The explosion tore a 6.5-meter hole in the sub’s reinforced hull. The first compartment started taking in water at two to three tons per second. The Kursk caught fire. About two minutes after the first explosion, the charges in the live torpedoes detonated. By that moment, about 270 tons of water had already entered the first compartment. The submarine sank bow-first, and hit the seabed.

Most likely, the second compartment (housing the command center) was disabled, and control of the submarine was lost. The second explosion claimed the lives of all crew members located in the compartments from the bow to the reactor hold. The survivors gathered in the ninth compartment. They could have remained alive there for a maximum of three days.

Russian seismic stations registered the two explosions around 11:30 a.m. on August 12. The crime of the Russian government lies in the fact that the rescue operation was started only 12 hours later.

Why did a torpedo explode? The Soviet Navy started using torpedoes of this caliber in the early 1980s. They were designed by the Hydro-Equipment Research Institute of the Soviet Navy and produced by the Kirov Plant in Alma-Ata, whose specialists stayed in Kazakhstan after the USSR collapsed. Before each combat exercise, the Northern Fleet armory fills the torpedoes with kerosene, peroxide, etc. If due procedure was not observed in even one stage of torpedo preparation, this would have been enough to cause an explosion.

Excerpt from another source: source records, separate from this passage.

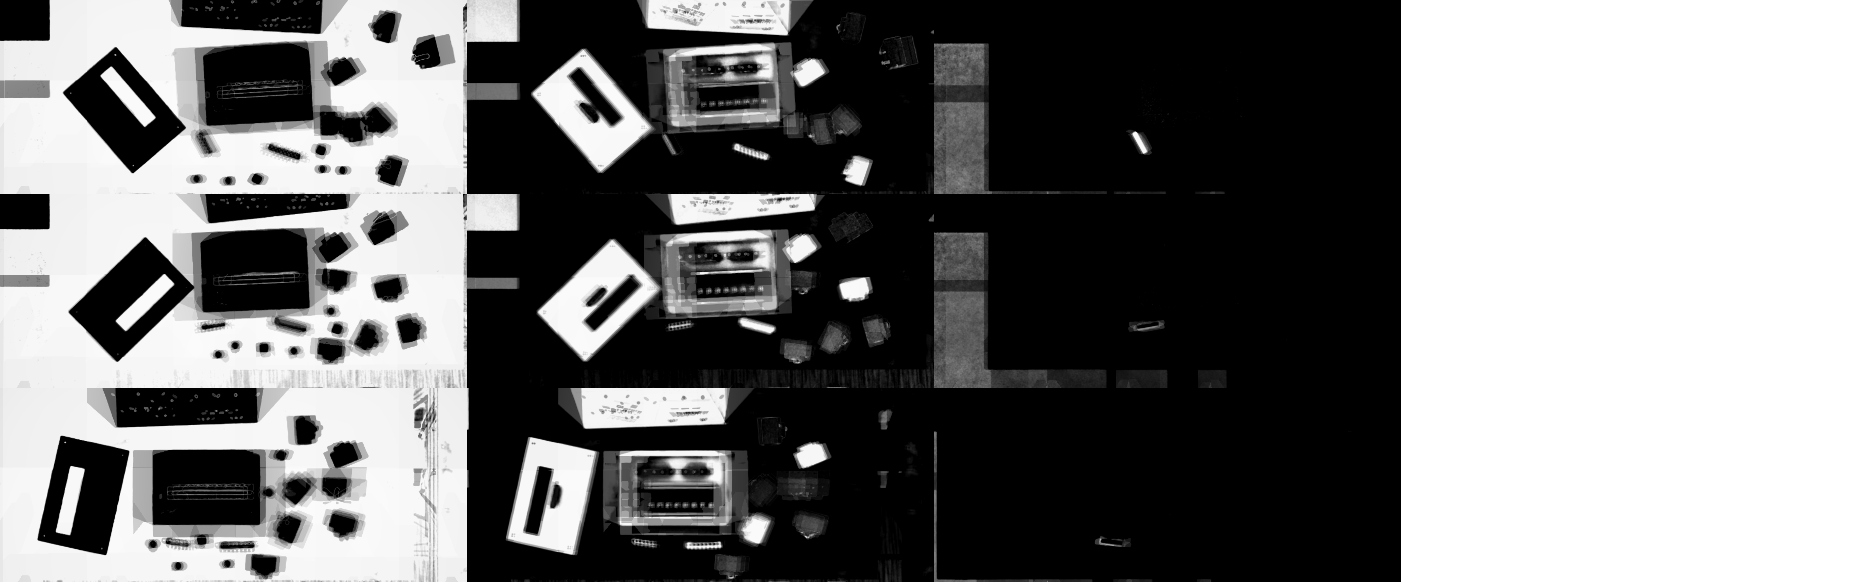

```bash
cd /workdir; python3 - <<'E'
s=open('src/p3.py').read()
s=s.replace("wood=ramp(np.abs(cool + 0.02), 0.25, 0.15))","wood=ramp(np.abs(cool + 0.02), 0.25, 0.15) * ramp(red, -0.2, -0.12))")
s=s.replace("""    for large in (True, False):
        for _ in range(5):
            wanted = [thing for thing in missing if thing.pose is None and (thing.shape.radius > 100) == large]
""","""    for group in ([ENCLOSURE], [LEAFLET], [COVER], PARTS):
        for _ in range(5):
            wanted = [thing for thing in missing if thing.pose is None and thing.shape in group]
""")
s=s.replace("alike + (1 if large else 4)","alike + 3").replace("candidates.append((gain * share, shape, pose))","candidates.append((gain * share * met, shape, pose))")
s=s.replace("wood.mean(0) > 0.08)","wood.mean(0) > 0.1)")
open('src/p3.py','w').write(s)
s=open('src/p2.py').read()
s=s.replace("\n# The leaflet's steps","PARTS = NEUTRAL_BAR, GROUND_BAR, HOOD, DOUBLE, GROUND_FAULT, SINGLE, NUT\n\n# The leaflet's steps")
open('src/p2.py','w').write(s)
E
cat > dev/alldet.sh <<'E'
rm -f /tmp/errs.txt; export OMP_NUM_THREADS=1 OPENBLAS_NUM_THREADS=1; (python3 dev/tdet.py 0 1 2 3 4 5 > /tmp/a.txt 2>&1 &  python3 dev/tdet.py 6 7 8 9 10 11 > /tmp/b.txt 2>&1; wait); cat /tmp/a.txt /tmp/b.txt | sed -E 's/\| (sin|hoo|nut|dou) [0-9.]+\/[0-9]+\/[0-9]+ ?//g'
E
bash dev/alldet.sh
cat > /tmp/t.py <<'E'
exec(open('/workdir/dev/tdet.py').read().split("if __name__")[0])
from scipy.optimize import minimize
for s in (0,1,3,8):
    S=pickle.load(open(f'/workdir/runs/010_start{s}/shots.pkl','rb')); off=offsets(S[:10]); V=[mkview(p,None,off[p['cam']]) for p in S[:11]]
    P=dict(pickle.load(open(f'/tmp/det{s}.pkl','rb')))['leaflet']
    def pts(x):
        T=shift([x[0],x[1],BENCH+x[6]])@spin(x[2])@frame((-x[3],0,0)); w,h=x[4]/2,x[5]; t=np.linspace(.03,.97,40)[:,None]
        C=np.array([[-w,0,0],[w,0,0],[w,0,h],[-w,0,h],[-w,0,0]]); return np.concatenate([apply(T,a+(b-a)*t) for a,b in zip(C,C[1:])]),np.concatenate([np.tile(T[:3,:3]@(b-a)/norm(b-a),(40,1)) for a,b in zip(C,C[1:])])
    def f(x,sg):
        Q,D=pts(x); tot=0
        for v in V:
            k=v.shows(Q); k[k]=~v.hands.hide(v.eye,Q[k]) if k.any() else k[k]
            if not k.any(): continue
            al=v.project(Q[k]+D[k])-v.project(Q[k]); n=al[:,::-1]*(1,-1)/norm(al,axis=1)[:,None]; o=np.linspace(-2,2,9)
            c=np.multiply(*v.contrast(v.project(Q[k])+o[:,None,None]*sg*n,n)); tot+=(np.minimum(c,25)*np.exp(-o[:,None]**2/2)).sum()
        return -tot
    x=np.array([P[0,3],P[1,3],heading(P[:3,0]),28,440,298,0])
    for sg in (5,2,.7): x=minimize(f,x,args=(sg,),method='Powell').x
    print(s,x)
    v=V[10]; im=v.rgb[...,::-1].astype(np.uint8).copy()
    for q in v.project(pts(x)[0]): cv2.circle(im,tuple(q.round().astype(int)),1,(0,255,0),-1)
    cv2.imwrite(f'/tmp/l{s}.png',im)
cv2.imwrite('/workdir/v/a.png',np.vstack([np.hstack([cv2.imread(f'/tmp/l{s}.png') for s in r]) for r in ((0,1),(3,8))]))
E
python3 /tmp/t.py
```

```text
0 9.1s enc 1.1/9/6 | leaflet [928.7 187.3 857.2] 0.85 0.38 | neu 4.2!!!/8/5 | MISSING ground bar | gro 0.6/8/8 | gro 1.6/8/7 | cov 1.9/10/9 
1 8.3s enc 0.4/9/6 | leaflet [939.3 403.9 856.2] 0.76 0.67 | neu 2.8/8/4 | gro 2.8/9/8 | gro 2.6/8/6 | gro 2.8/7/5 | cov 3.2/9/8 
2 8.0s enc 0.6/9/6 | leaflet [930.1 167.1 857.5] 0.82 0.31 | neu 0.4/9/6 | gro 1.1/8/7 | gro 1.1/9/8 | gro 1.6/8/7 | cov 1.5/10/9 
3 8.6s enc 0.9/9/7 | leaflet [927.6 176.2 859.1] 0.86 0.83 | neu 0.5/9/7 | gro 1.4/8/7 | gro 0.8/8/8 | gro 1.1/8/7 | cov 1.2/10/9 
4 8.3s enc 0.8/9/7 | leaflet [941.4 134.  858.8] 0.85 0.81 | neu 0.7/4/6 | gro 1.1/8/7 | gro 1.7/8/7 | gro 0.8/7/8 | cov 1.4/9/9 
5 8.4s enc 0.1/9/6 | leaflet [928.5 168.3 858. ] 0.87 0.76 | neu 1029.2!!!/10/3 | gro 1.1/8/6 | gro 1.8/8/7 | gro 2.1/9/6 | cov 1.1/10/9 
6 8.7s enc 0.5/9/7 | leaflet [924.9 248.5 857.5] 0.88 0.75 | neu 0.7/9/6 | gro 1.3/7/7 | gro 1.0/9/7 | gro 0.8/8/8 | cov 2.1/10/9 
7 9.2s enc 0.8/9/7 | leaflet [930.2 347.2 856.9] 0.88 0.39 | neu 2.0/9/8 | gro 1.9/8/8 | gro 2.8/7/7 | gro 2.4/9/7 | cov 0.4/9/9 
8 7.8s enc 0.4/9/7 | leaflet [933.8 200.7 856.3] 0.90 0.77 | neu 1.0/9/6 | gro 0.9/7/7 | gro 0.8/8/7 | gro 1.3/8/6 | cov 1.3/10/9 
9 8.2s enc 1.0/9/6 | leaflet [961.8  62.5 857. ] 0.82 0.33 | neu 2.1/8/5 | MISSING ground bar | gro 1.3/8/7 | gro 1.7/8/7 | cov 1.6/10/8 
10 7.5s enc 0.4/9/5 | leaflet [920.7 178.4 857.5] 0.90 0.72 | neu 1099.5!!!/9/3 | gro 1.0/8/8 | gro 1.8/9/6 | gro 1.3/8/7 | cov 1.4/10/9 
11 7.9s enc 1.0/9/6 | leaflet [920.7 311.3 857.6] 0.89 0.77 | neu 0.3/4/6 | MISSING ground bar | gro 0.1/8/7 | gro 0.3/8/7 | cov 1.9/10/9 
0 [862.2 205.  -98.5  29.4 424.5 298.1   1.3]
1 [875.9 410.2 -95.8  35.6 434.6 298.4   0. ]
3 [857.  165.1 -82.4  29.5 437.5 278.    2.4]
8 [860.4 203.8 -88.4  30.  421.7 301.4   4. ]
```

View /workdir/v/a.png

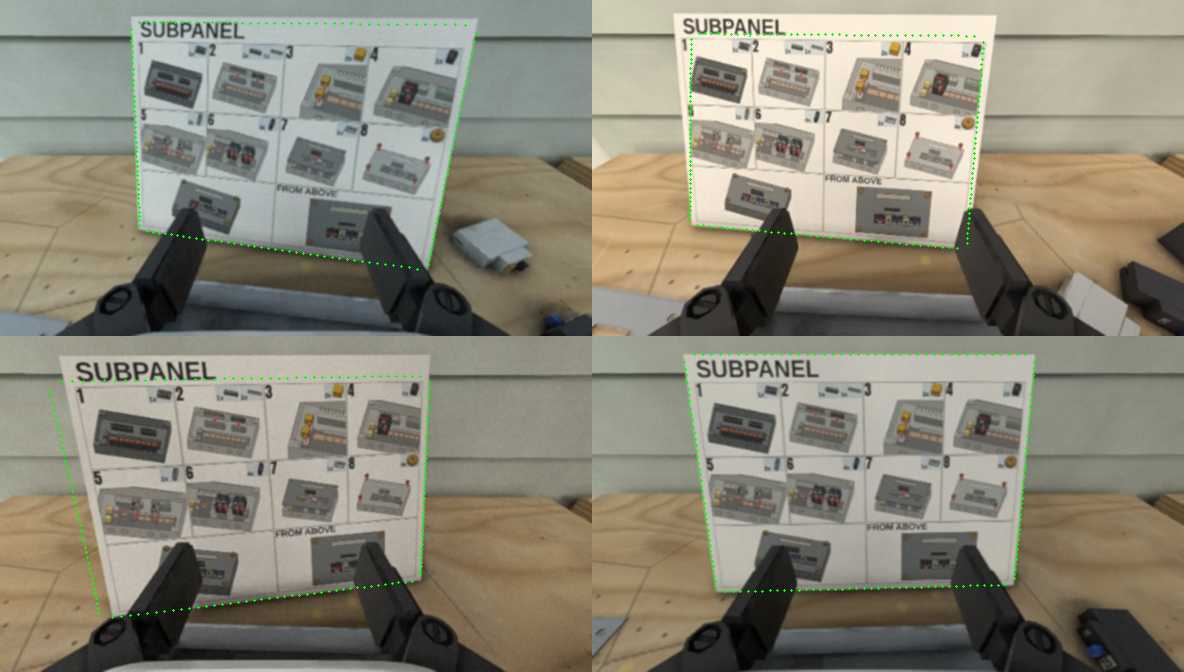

In the Kursk’s torpedo crew, a midshipman and two conscript sailors were in charge of mines and torpedoes. The media has published a letter one of the sailors wrote before the disaster. He writes that if he should receive a high grade in torpedo firing, he will be promoted. This testifies to the fact that the sailor had served for less than a year before the exercise in the Barents Sea. The possibility cannot be ruled out that the second conscript sailor was also in his first year in the Navy. Did these sailors have enough experience to assume responsibility for two dozen live torpedoes stored in the bow compartment of the Kursk?

Two hours before the disaster, the Kursk crew contacted their base. The submarine rose to periscope depth, perhaps in an attempt to overcome certain problems. Our source thinks it’s possible that even before the Kursk sailed out its captain, Commander Gennady Lyachin, knew that the “practice torpedo” was defective – but was forced to order a firing exercise. It is also possible that representatives of the Dagestan Diesel plant, which produces torpedoes of a smaller caliber, were nevertheless invited along on the exercise for the purpose of observing the launch of the “practice torpedo”.

Who is concealing the truth?

Admiral Vladimir Kuroedov, Commander-in-Chief of the Russian Navy, who claims that the Kursk was rammed by a foreign submarine.

Professor Spassky, who at first publicly asserted that he knew why the Kursk sank – but next day denied his previous assertion, saying that “we will probably never learn the true cause of the disaster”.

Deputy Prime Minister Ilya Klebanov, who told the public about three theories for the disaster, tending to overlook the fact that a man-made disaster had turned into a political one.

Our source concludes: “For all these people, telling the truth about the Kursk is equivalent to admitting that the Navy’s arsenals are in a state of chaos, as well as the Navy itself – and the entire country, for that matter.”